Despite last year’s freeze, Nicholas Bozick, Sunkist chairman and grower with Richard Bagdasarian Inc. in Mecca, Calif., said last year in fact proved to be a banner year for those Sunkist growers who had marketable fruit remaining on the trees.

“Last season’s results, which could have been disastrous for most, were instead, excellent for many,” Bozick said. “Growers with harvestable fruit enjoyed very good returns.”

He credited Sunkist staff and directors with leading the industry through a unique and challenging year.

“As a company, we faced unique challenges the last few years and operated under very difficult circumstances and I’ll be the first to admit that it wasn’t easy,” Bozick said.

In the end, with the help of Mother Nature and industry leadership, most growers fared well, he said.

Bozick said an unexpectedly large volume of marketable fruit remained on trees after the freeze and the growing, packing and distribution chain did a good job keeping low quality fruit out of the marketplace to bolster strong market support for remaining fruit in both fresh and juice channels.

Even though 70 percent of the state’s navel crop was still on trees when the freeze struck in January, Sunkist ended up shipping roughly 60 percent of the prior year’s navel volume and generated about 87 percent of the same year’s revenue.

“The industry worked together to get quality fruit in the hands of consumers and keep fruit in the system to properly pace the distribution of quality fruit to market,” Lindgren said. “We walked a fine line to maximize returns to our growers and maintain long-term relationships we have in the marketplace.”

Lindgren said 2006-2007 sales approached $1 billion despite the freeze, and member growers enjoyed strong returns.
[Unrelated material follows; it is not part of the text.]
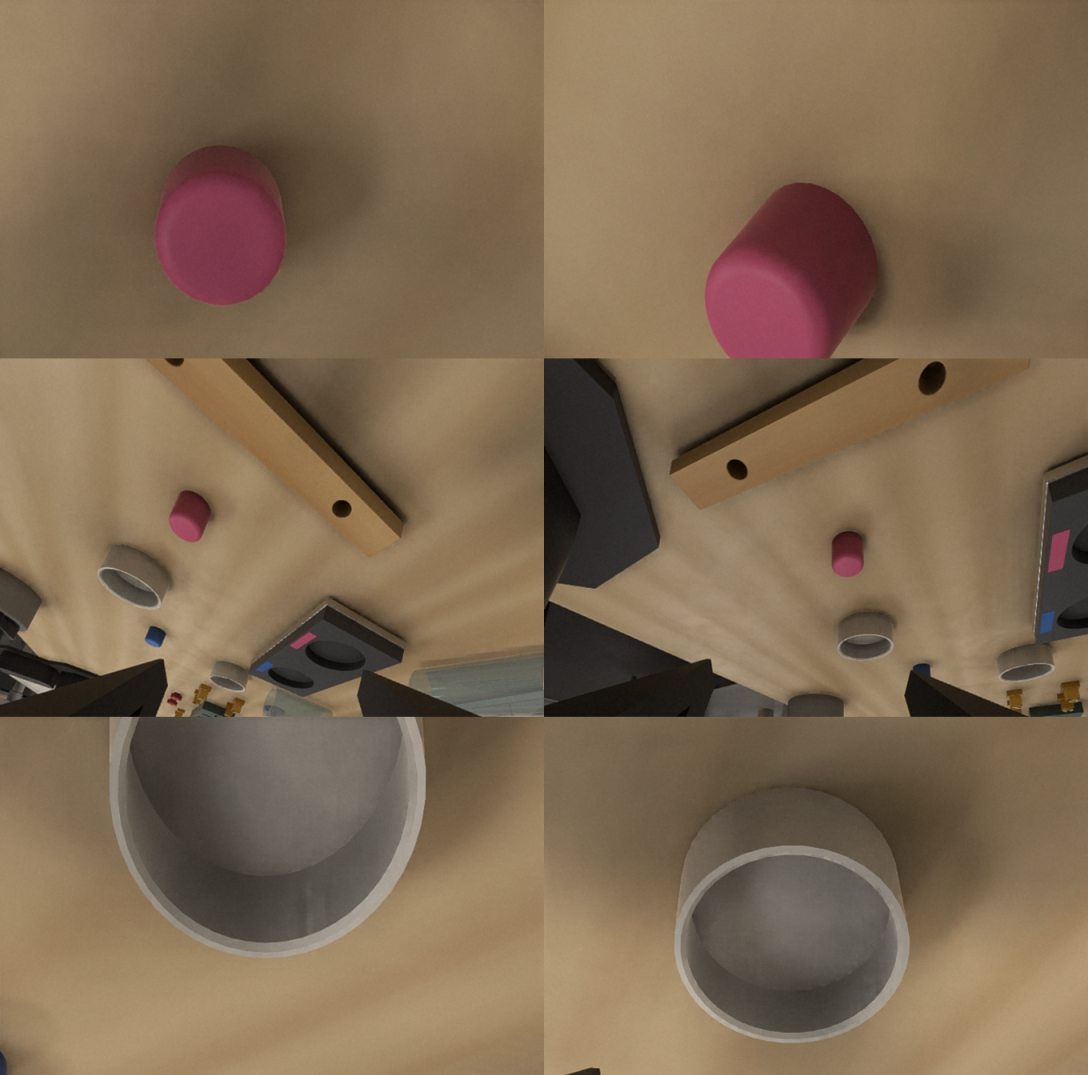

As a result, Sunkist growers saw their fresh fruit assessments for 2007-2008 reduced to 55 cents per carton, a 19-percent drop from last year and the lowest assessment in several seasons. Growers in 2007 received a 5-cent refund and Lindgren announced there would be no 13th assessment in 2007-2008.

Lemon growers in particular had a strong year last year with strong demand and record revenues for their crop. The cooperative shipped 3 million fewer cartons of lemons in 2007 but still generated revenues of $380 million, topping the previous record by about 11 percent. Lemon growers were also helped by anti-dumping action against companies in Argentina and Mexico, resulting in a suspension agreement by the U.S. Department of Commerce that set competitive price floors for South American lemon juice.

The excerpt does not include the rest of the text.